Ada pesan yang perlu di gasir bawahi dari pesan Gus zaim yaitu jangan salah menilai aliran agama orang lain. Di pelataran rumah yang terdiri dari akulturasi budaya Jawa, Cina dan Belanda itu Gus zaim menuturkan di dalam Islam ada 4 uquowah. Pertama persaudaraan sesama orang NU. Kedua Uquowah Islamiah (Persaudaraan antar umat islam ) ke-tiga, uquowah insaniah : persaudaraan sesama manusia. Ke-empat, uquowah patoniah (Persaudaraan sebangsa)
 Menurut Gus zaim, ketika 4 uquowah itu  dilaksanakan baik-baik, secara arif, secara bertanggung jawab pasti tidak ada pertikiaian ataupun percecokan di dunia. Semuanya akan toleran. Derajat manusia tetap sama walaupun berbeda agama.
 “Kalau disadari gitu kan no problem. Semua berjalan baik-baik saja” katannya menghela napas.
Gus zaim mengatakan,  egosentris manusialah yang menyebabkan terjadi pertikian dan percecokan. Menurut dia, Semua agama dalam konteks ajaran syahriat mengajarkan tentang kebaikkan. Dia menuturkan, agama Islam berisi larangan tidak menyakiti orang. Hal yang sama berlaku juga di agama lain.
Yang namanya sedekah itu perintah”, tutupnya..

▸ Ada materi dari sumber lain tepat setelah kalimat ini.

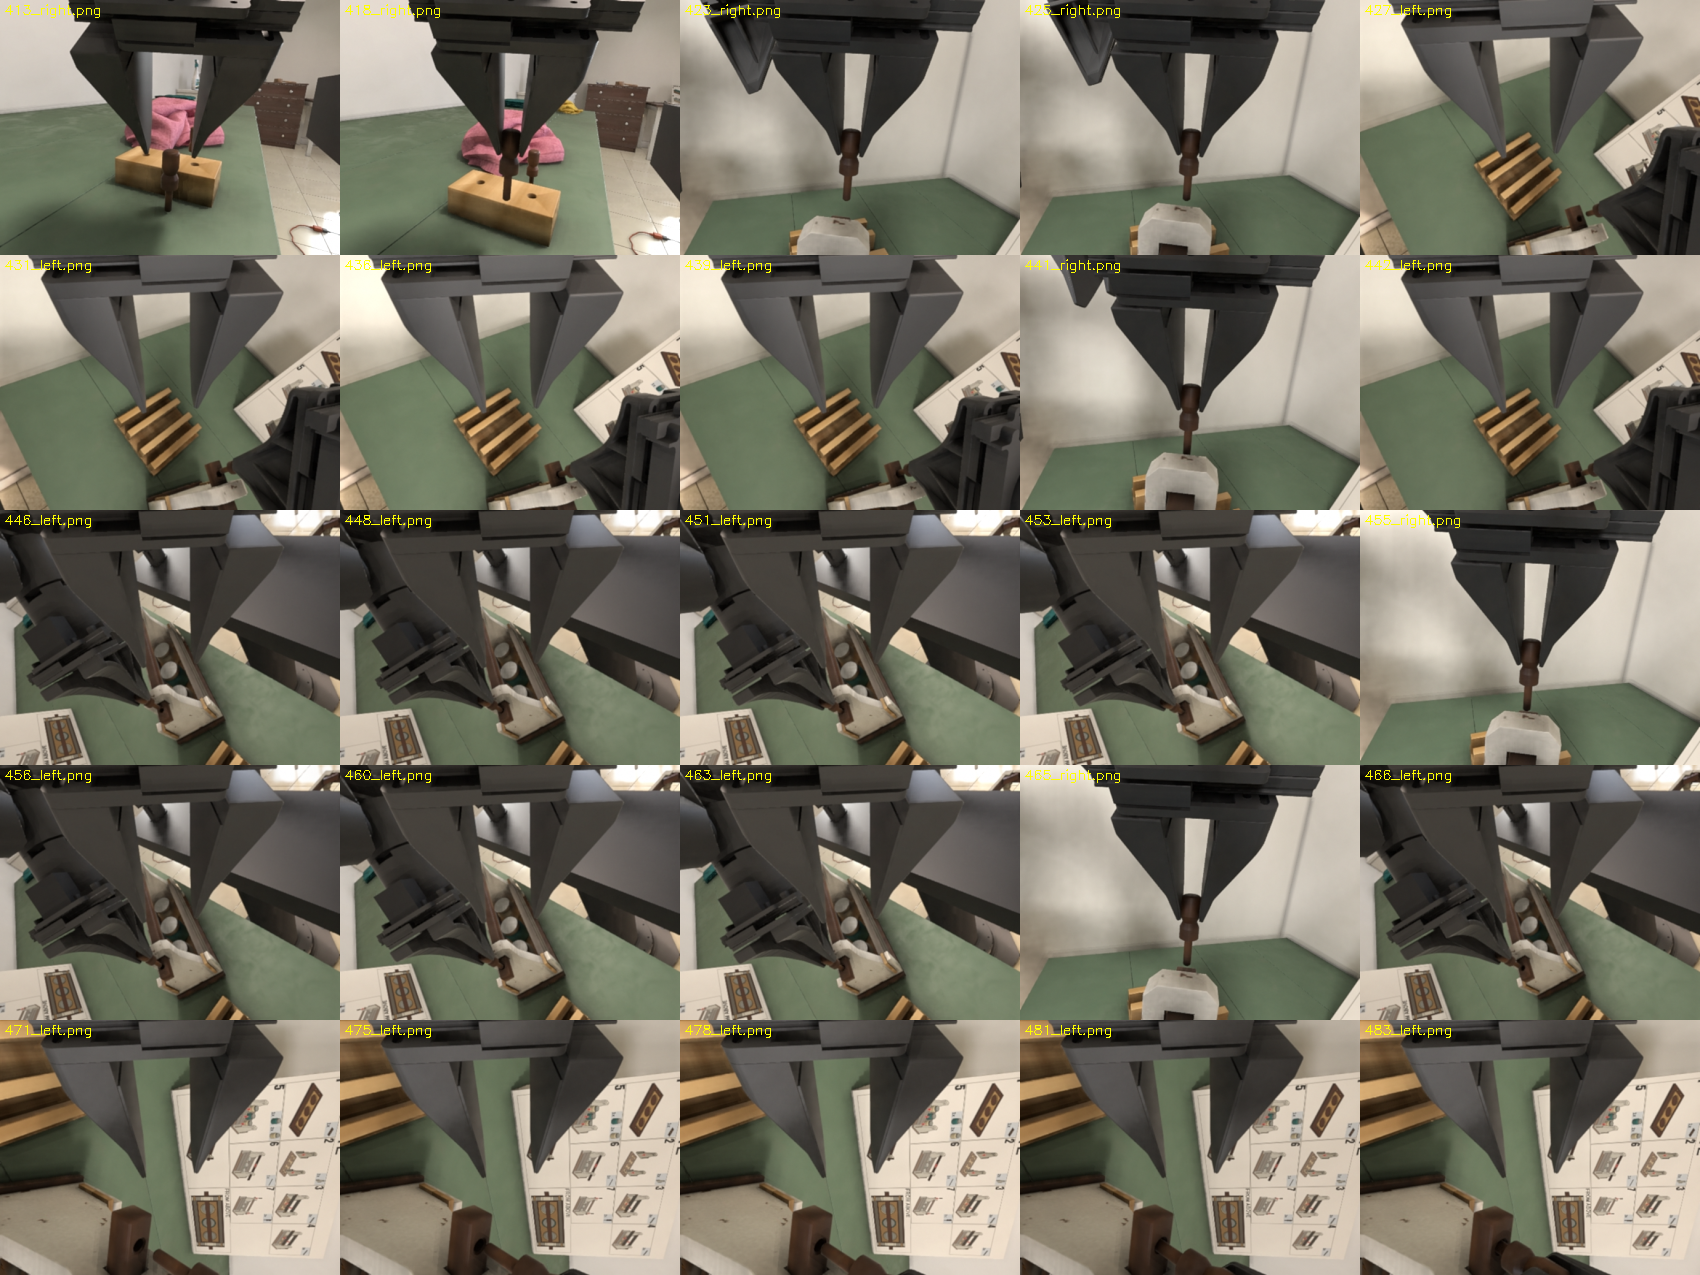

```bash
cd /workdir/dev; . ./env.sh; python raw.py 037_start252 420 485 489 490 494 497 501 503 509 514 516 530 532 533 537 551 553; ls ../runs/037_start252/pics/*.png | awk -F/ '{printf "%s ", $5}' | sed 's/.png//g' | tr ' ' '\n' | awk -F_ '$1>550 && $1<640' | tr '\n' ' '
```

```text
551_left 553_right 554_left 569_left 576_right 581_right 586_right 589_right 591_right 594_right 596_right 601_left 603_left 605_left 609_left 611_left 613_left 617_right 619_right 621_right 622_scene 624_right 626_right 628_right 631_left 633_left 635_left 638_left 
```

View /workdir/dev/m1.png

Hari sore telah tiba. Awan di sore Februari 2017 itu tampak mendung. Di temani gemiris pelan, saya pun beranjak dari kota tiongkok kecil (Lasem) itu. Ada Pesan khusus yang terpatri rapi dari kota tua itu. Pesan itu tertulis rapi dalam sejarah selama ratusan tahun lamanya bahwa, Toleransi adalah berani menerima dan saling menghargai perbedaan.  Itu Realita!